La deuxième chose, c’est d’avoir du contenu plus tactique, stratégique qui permettent de performer, donc de rivaliser dans un premier temps avec nos adversaires et puis dans un second temps, de l’emporter parce qu’il n’y a pas beaucoup d’écart donc faire la différence dans les moments clés et de se requalifier. On vise de se qualifier en Leaders Cup, on est bien parti puisqu’on a gagné les deux premiers matchs de la poule (à l’heure où est publié cet article, la JAVCM s’est bien qualifiée avec 3 victoires sur 3 matchs et affrontera Rouen en quarts de finale) de se requalifier pour les playoffs. Ce sont nos ambitions, si on est là-dedans, déjà on sera dans une bonne année. Après, c’est l’exceptionnel, l’irrationnel qui fera que l’on fasse une année peut-être qui nous permette de gagner le championnat. On a cette ambition au fond de nous mais en termes de communication et c’est le même vis-à-vis des joueurs, l’ambition première du club, on aura fait notre travail, du bon travail si on se qualifie en playoffs. C’est important d’avoir ça en tête selon moi. Et puis faire une bonne année c’est aussi progresser sur le périphérique, tous les domaines doivent progresser, sur le médical : progresser et toujours progresser, sur la prise en charge des joueurs, anticiper les blessures, mieux les soigner, plus vite les faire récupérer, accélérer les protocoles. La deuxième chose c’est sur l’aspect préparation physique, mieux préparer les joueurs, mieux les réathlétiser s’ils ont eu des problématiques voire amener du travail complémentaire, ça aussi, c’est un point important. Sur le plan logistique, améliorer la prise en charge des joueurs, peut-être les repas, la manière dont on se déplace. En termes de communication, de commercial, redynamiser l’image du club, être capable de rayonner sur le plan social, sur le plan sociétal. C’est vrai également sur le plan des partenaires, être capable de leur proposer des choses qui les font revenir, qui les font adhérer sur des projets à moyen terme, à long terme. Faire en sorte qu’ils ramènent eux aussi d’autres partenaires avec eux, qu’on dynamise cet aspect économique.

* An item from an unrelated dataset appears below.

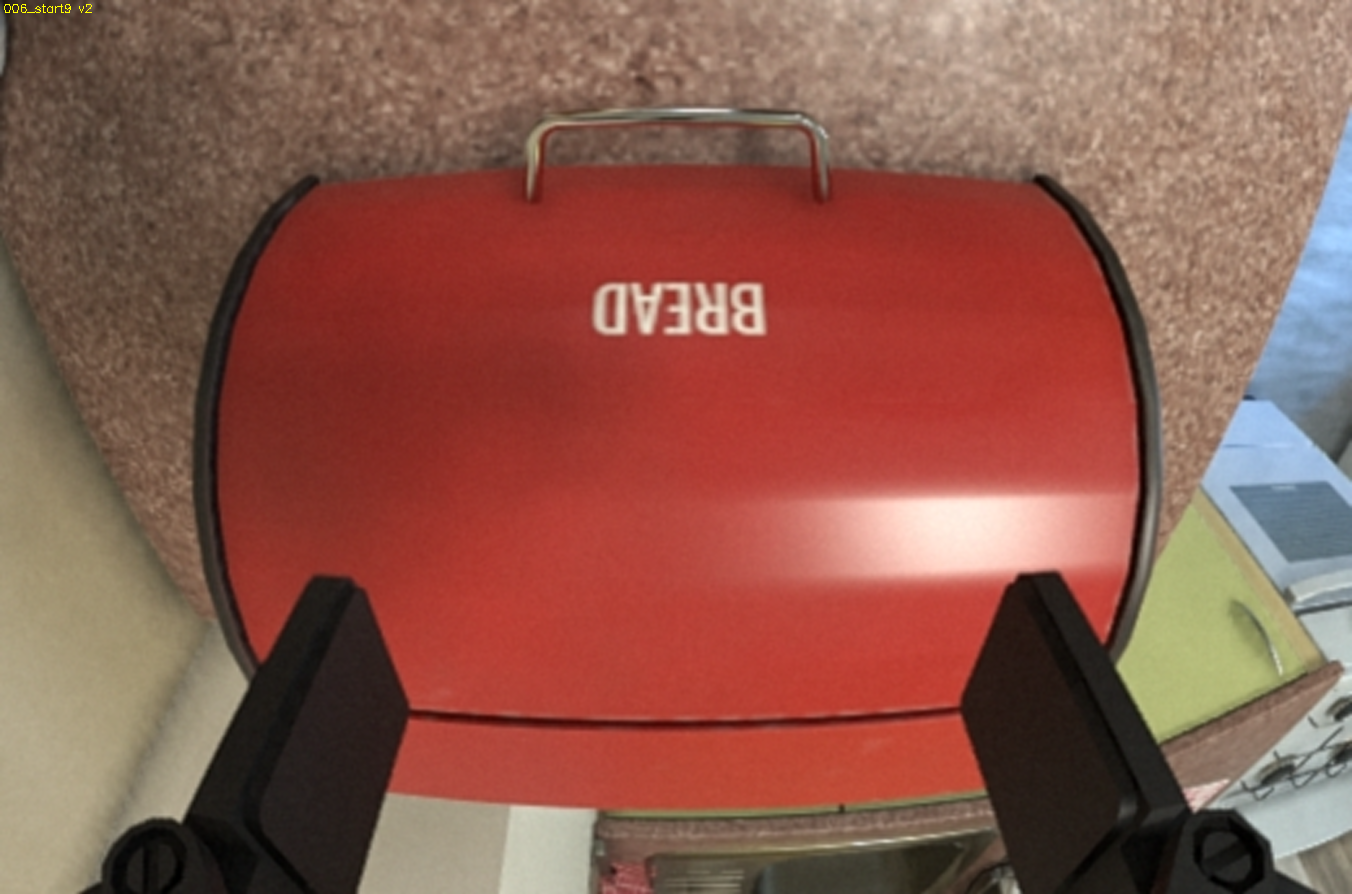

Donc faire une bonne année c’est ça, c’est faire une bonne année à 360° autour du club. Si on se centre uniquement sur le sportif, il y a des années où on ne verra pas de progression majeure. Ça ne veut pas dire qu'on ne fera pas une bonne année, mais malheureusement nous n'aurons progressé que sur l'aspect sportif et nous aurons donc négliger les autres. Finalement le sportif reste un facteur irrationnel parce qu'on ne peut pas le maîtriser à l'avance alors que l'on peut travailler pour ça avec les autres domaines. A nous d’œuvrer pour que, même si sur le plan sportif, on n’a peut-être pas une année aussi réussie en termes de résultats, ça on ne peut pas le savoir, par contre, sur le reste on peut le savoir, à nous d’être dans notre plan de marche, de faire avancer étape par étape notre projet pour que, petit à petit, on progresse et que l’on en voit les fruits.